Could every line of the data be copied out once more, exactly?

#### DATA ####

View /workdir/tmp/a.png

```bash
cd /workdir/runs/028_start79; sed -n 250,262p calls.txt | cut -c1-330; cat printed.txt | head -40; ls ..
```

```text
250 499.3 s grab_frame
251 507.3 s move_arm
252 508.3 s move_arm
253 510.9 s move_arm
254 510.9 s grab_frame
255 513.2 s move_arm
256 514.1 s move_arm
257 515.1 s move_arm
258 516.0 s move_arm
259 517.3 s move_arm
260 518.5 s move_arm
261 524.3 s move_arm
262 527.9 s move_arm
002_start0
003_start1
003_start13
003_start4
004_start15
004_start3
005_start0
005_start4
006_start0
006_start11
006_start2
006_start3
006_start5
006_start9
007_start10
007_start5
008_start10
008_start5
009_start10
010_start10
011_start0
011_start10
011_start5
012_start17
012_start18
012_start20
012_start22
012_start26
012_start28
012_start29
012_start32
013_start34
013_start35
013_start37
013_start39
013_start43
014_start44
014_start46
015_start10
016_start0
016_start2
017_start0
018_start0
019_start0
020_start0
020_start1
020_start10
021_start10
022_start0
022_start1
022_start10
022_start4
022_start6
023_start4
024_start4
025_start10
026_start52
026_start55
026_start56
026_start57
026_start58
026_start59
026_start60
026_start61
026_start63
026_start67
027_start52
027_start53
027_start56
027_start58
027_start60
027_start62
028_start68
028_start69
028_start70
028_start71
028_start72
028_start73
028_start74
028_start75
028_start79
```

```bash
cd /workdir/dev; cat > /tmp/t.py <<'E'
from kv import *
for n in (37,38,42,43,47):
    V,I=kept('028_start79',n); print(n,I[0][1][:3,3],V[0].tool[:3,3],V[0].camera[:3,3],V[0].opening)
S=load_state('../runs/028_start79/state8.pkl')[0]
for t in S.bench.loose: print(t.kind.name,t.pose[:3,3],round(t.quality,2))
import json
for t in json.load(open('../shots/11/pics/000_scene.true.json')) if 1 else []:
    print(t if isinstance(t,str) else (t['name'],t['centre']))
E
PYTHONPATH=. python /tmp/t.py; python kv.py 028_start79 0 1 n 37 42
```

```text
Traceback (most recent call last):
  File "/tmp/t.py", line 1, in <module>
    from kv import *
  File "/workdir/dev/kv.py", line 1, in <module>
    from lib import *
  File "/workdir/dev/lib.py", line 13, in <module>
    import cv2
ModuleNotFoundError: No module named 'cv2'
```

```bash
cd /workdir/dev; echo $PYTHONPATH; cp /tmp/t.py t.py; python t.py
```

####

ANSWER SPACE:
View /workdir/tmp/a.png

```bash
cd /workdir/runs/028_start79; sed -n 250,262p calls.txt | cut -c1-330; cat printed.txt | head -40; ls ..
```

```text
250 499.3 s grab_frame
251 507.3 s move_arm
252 508.3 s move_arm
253 510.9 s move_arm
254 510.9 s grab_frame
255 513.2 s move_arm
256 514.1 s move_arm
257 515.1 s move_arm
258 516.0 s move_arm
259 517.3 s move_arm
260 518.5 s move_arm
261 524.3 s move_arm
262 527.9 s move_arm
002_start0
003_start1
003_start13
003_start4
004_start15
004_start3
005_start0
005_start4
006_start0
006_start11
006_start2
006_start3
006_start5
006_start9
007_start10
007_start5
008_start10
008_start5
009_start10
010_start10
011_start0
011_start10
011_start5
012_start17
012_start18
012_start20
012_start22
012_start26
012_start28
012_start29
012_start32
013_start34
013_start35
013_start37
013_start39
013_start43
014_start44
014_start46
015_start10
016_start0
016_start2
017_start0
018_start0
019_start0
020_start0
020_start1
020_start10
021_start10
022_start0
022_start1
022_start10
022_start4
022_start6
023_start4
024_start4
025_start10
026_start52
026_start55
026_start56
026_start57
026_start58
026_start59
026_start60
026_start61
026_start63
026_start67
027_start52
027_start53
027_start56
027_start58
027_start60
027_start62
028_start68
028_start69
028_start70
028_start71
028_start72
028_start73
028_start74
028_start75
028_start79
```

```bash
cd /workdir/dev; cat > /tmp/t.py <<'E'
from kv import *
for n in (37,38,42,43,47):
    V,I=kept('028_start79',n); print(n,I[0][1][:3,3],V[0].tool[:3,3],V[0].camera[:3,3],V[0].opening)
S=load_state('../runs/028_start79/state8.pkl')[0]
for t in S.bench.loose: print(t.kind.name,t.pose[:3,3],round(t.quality,2))
import json
for t in json.load(open('../shots/11/pics/000_scene.true.json')) if 1 else []:
    print(t if isinstance(t,str) else (t['name'],t['centre']))
E
PYTHONPATH=. python /tmp/t.py; python kv.py 028_start79 0 1 n 37 42
```

```text
Traceback (most recent call last):
  File "/tmp/t.py", line 1, in <module>
    from kv import *
  File "/workdir/dev/kv.py", line 1, in <module>
    from lib import *
  File "/workdir/dev/lib.py", line 13, in <module>
    import cv2
ModuleNotFoundError: No module named 'cv2'
```

```bash
cd /workdir/dev; echo $PYTHONPATH; cp /tmp/t.py t.py; python t.py
```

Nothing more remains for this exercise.